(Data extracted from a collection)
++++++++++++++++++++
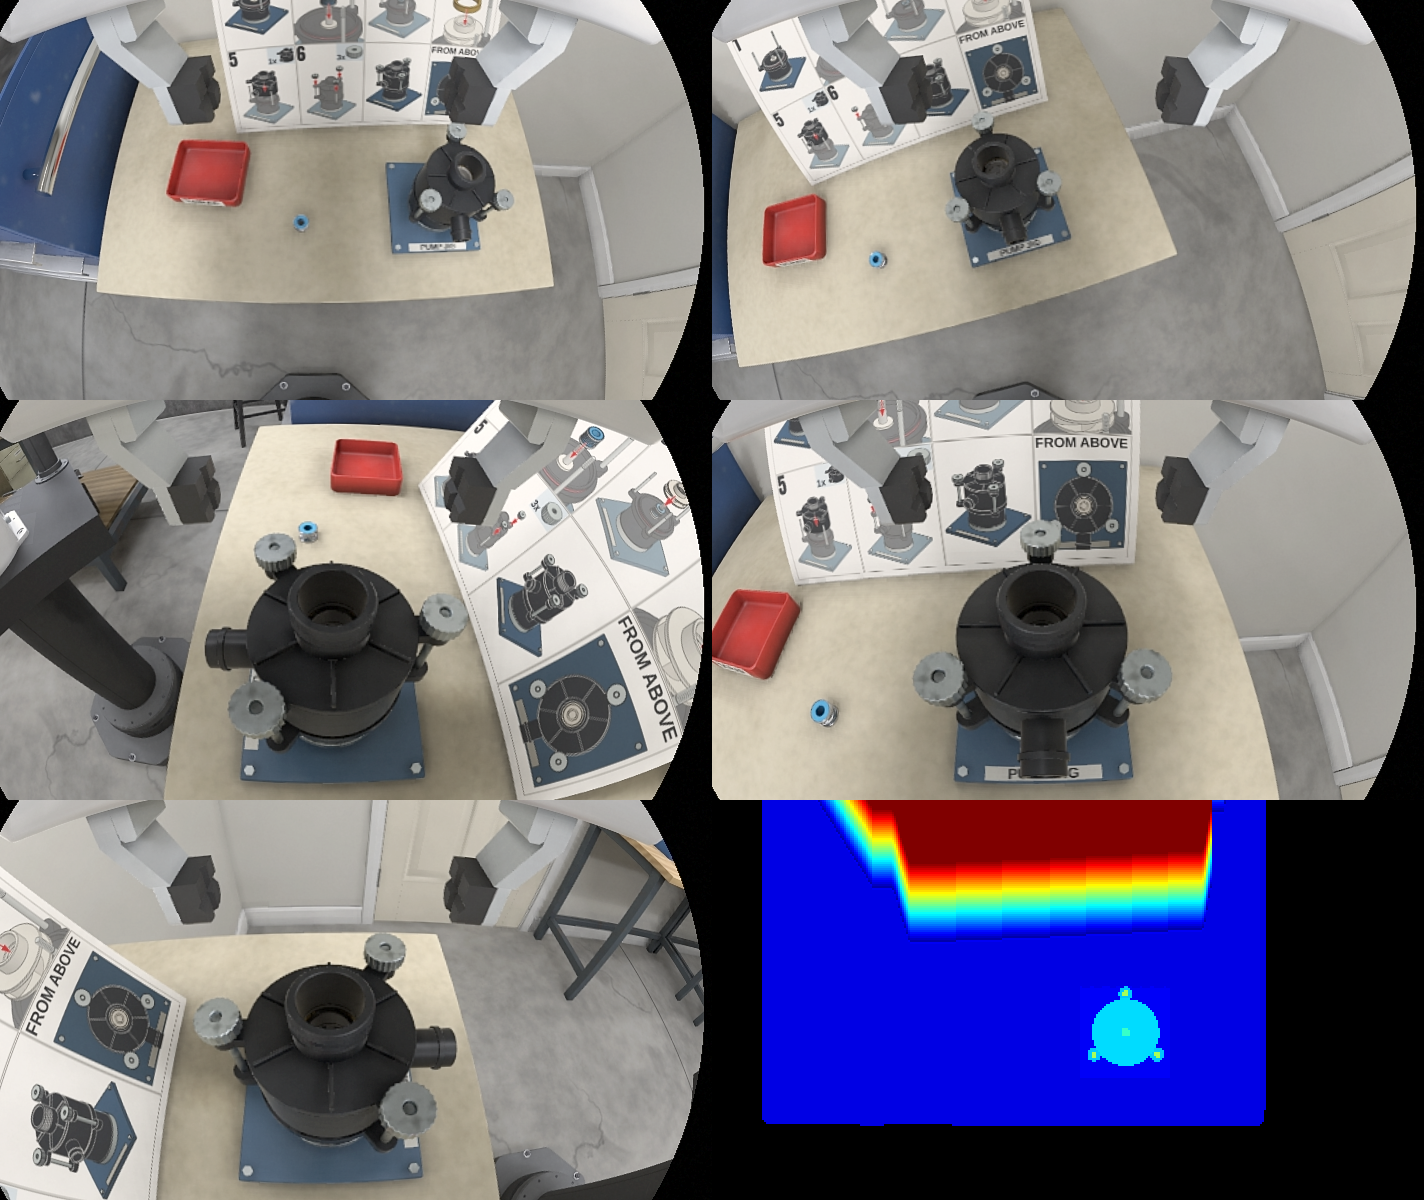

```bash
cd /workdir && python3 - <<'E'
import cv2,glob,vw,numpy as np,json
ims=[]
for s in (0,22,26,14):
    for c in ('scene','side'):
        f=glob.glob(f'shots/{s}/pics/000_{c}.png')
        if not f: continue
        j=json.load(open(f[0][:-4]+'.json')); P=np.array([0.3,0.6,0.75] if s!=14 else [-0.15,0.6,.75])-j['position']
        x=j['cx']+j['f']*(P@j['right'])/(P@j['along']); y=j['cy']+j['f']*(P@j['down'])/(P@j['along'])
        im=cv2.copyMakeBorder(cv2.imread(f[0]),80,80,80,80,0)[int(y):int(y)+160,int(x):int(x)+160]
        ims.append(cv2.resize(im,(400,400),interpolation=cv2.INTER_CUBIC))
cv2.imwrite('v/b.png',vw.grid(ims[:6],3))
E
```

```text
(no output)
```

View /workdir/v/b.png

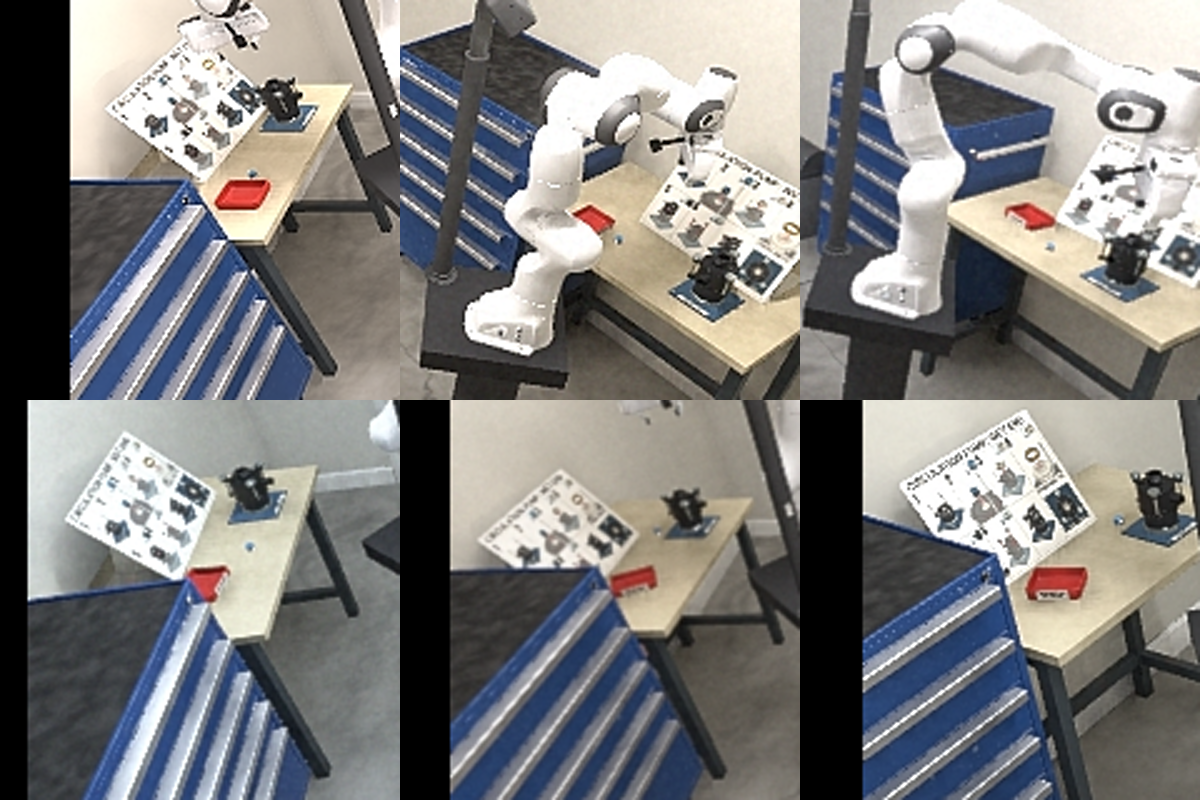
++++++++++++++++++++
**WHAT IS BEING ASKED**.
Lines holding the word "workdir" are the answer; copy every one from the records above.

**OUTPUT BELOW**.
cd /workdir && python3 - <<'E'
View /workdir/v/b.png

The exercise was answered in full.